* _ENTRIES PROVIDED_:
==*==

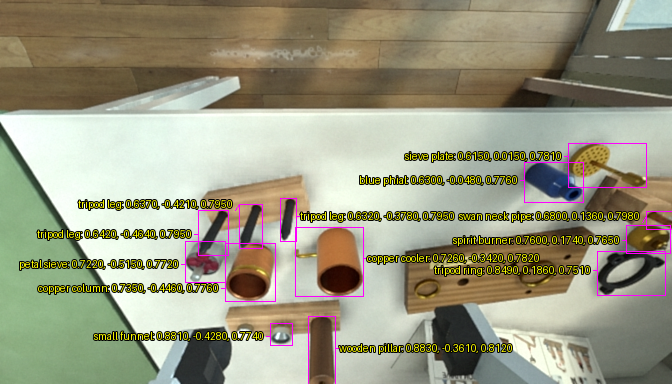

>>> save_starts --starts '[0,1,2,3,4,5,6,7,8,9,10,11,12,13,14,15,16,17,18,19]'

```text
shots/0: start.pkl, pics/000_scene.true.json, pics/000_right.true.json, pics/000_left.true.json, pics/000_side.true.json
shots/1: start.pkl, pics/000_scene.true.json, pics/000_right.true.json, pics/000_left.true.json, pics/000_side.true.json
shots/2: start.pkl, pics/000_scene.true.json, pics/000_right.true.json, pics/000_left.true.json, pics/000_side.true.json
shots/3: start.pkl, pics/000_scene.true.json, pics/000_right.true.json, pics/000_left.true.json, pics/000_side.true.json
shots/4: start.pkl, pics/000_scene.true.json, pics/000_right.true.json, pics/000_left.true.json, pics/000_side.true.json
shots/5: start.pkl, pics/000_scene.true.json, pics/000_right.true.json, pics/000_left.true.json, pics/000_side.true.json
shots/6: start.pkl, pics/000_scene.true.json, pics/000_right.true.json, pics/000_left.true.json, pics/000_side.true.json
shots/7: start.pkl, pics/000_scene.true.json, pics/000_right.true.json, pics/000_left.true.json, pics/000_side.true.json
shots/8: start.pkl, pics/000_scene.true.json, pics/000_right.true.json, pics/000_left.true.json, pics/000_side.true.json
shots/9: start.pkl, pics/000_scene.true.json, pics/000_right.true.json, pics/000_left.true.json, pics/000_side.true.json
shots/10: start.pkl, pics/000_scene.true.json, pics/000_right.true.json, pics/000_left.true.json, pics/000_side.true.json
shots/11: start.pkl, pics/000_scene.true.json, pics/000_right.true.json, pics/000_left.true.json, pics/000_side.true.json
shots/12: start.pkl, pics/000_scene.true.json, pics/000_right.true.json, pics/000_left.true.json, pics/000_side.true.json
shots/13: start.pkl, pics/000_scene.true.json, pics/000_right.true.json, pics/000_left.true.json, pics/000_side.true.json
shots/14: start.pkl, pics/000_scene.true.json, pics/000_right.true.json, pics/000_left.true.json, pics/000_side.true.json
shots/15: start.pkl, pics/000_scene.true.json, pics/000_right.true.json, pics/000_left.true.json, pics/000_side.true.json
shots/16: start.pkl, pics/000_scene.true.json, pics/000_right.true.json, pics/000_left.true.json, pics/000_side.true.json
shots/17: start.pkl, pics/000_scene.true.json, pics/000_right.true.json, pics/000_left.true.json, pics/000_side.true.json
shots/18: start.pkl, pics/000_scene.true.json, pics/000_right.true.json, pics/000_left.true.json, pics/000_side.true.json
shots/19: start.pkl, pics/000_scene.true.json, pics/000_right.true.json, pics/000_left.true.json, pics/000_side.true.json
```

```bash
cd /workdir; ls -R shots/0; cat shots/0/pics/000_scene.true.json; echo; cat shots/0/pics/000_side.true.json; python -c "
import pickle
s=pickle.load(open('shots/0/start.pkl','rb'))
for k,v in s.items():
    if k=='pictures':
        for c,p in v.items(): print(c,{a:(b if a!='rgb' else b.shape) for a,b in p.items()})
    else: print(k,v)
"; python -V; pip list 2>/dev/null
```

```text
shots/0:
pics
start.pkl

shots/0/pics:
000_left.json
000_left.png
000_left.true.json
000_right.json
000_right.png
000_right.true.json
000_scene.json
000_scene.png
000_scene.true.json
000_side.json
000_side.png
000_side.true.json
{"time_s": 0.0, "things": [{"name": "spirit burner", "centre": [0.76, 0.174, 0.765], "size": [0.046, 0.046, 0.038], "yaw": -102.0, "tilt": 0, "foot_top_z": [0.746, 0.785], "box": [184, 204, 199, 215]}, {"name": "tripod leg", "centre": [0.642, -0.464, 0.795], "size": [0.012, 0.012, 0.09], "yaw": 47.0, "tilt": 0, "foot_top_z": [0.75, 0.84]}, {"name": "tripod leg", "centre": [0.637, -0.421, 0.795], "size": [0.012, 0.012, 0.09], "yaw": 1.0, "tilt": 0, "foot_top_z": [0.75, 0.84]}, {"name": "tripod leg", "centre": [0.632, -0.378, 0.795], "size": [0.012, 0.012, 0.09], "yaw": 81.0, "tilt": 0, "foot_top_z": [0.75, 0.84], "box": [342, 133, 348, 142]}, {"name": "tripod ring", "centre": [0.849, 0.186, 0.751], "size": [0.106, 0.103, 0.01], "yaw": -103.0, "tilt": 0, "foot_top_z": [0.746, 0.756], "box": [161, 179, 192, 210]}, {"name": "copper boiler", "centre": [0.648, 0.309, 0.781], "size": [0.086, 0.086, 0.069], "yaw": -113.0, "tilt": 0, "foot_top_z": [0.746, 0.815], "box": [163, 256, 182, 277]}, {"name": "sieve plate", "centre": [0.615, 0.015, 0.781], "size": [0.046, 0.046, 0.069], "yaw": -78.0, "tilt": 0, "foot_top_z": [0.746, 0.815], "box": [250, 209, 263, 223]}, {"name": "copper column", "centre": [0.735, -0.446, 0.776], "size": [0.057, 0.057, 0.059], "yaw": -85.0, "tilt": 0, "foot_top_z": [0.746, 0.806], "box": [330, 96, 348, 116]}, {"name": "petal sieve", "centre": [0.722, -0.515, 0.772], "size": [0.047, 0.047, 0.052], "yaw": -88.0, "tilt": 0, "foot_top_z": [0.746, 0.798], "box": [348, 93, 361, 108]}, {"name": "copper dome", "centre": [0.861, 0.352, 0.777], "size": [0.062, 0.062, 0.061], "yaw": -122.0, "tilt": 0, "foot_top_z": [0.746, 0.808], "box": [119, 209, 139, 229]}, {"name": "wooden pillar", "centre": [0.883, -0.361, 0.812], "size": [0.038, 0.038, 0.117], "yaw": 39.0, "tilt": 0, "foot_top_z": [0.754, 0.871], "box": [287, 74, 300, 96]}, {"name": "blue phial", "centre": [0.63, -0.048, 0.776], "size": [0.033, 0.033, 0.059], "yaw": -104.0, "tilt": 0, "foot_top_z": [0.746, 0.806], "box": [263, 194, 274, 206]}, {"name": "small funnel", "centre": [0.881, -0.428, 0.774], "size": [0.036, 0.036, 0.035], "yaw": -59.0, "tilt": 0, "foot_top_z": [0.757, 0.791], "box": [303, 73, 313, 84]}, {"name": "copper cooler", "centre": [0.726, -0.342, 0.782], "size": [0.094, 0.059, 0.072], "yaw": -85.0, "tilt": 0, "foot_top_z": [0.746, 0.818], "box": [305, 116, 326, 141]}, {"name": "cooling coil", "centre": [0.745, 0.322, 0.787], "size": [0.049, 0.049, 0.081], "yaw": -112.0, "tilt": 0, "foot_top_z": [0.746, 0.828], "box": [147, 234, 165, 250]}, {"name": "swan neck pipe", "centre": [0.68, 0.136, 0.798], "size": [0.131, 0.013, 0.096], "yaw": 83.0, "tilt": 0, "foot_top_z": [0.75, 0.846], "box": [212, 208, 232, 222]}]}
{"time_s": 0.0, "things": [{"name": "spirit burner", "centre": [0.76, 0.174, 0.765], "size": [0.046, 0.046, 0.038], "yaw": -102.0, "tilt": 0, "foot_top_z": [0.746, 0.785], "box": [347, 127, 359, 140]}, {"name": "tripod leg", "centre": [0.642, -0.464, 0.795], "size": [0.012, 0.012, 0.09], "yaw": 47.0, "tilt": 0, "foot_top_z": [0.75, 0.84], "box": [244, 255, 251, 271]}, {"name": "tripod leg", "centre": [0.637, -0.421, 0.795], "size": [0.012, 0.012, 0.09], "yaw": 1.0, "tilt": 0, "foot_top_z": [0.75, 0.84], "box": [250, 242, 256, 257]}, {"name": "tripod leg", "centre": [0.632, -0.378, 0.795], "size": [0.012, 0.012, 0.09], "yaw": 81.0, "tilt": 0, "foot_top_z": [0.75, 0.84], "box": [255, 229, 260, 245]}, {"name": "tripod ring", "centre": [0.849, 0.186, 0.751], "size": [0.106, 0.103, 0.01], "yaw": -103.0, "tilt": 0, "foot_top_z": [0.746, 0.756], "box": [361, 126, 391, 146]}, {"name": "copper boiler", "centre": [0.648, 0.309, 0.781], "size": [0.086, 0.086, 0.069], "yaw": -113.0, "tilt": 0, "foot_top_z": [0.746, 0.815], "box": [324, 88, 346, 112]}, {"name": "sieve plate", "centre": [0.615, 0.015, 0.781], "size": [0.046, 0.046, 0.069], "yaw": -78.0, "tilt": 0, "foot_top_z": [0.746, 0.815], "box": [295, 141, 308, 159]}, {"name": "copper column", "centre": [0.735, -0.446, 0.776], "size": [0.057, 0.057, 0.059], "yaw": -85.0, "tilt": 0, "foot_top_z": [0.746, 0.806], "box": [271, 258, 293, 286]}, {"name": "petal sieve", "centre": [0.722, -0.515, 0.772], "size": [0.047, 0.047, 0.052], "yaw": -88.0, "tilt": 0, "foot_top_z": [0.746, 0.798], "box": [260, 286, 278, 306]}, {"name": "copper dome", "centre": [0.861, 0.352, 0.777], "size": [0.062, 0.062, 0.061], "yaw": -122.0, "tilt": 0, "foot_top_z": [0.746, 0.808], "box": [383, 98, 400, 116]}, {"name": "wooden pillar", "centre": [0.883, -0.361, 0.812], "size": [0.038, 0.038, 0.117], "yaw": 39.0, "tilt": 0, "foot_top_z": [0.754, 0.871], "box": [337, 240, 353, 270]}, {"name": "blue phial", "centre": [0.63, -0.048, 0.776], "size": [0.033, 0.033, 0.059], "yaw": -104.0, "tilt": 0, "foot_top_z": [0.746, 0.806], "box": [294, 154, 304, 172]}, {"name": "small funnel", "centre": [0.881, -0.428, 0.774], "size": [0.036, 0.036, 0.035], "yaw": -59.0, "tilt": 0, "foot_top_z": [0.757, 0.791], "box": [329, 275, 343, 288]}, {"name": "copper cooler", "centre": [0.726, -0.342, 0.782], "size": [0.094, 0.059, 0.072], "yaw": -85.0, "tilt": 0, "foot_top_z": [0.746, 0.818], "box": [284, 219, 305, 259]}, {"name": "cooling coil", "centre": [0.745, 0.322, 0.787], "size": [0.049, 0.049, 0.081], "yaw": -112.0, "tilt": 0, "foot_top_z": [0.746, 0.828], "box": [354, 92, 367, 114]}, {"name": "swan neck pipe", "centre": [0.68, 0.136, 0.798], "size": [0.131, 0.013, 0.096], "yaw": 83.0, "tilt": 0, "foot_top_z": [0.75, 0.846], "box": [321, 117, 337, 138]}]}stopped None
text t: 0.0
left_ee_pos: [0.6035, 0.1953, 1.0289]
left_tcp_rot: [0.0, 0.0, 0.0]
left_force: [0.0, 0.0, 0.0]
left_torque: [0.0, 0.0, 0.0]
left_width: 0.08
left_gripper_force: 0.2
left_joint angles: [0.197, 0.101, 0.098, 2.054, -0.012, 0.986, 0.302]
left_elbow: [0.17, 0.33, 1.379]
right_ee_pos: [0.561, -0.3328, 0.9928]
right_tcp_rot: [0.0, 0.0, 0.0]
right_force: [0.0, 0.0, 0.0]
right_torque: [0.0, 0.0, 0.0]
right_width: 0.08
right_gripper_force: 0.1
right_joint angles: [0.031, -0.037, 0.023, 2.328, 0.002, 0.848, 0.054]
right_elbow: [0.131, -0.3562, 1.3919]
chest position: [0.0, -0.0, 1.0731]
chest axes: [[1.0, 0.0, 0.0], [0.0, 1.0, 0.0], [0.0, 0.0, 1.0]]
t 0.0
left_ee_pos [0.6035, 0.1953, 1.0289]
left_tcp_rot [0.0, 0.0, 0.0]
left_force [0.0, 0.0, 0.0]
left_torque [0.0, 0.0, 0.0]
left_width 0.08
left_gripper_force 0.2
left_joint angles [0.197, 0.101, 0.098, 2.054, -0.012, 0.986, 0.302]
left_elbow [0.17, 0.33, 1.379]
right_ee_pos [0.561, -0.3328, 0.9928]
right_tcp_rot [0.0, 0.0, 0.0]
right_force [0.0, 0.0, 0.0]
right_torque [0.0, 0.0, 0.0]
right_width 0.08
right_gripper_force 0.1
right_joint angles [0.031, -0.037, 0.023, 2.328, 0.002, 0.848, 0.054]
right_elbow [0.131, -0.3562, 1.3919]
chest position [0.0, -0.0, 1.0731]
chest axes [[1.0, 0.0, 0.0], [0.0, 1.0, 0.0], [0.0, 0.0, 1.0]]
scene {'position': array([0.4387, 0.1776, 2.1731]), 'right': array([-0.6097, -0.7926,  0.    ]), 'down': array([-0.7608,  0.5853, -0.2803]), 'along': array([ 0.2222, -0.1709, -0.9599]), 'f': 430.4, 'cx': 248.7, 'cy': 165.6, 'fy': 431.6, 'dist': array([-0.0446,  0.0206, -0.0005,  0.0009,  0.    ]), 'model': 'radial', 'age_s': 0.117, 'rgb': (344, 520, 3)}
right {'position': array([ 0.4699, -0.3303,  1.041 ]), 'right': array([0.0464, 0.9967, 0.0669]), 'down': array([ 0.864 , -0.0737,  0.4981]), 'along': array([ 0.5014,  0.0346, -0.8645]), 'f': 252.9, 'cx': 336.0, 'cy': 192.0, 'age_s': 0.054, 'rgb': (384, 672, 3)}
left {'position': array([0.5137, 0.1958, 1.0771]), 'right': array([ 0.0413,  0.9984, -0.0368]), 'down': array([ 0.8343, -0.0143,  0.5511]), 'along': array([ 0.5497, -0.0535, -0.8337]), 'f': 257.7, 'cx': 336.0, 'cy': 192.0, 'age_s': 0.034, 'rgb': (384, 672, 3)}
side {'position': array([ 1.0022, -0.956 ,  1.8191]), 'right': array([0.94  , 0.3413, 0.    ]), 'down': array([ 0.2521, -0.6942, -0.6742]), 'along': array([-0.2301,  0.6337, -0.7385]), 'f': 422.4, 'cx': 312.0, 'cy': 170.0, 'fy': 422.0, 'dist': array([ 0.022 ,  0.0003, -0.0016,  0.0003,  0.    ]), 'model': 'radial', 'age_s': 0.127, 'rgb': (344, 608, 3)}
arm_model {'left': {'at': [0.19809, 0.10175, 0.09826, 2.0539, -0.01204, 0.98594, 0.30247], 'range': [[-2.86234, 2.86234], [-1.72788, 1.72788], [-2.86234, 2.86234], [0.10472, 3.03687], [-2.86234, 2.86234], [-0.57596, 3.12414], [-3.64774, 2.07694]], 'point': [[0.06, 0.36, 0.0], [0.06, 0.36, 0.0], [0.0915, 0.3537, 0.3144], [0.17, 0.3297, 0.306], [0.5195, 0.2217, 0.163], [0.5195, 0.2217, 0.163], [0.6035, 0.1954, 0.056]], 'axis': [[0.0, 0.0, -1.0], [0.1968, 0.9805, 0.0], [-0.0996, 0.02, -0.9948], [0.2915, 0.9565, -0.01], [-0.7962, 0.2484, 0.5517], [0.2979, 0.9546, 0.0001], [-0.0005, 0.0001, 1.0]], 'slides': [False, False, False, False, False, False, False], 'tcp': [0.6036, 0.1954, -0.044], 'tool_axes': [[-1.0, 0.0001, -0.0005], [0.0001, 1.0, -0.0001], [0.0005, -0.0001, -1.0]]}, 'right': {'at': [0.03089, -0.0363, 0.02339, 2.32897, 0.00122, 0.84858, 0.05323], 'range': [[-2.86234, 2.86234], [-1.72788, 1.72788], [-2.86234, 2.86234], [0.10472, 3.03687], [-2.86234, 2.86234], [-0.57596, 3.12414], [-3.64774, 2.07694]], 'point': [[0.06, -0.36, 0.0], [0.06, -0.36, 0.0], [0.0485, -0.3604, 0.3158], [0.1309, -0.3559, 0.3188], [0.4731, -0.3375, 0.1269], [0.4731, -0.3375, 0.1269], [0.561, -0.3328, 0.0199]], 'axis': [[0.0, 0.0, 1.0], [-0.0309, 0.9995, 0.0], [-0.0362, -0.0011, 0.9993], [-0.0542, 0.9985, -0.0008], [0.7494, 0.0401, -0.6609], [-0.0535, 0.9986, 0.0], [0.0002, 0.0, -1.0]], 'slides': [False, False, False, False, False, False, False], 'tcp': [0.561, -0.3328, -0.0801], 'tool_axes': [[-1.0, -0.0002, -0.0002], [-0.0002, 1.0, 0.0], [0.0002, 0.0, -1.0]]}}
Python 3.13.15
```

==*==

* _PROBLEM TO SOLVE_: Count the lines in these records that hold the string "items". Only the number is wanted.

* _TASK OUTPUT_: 2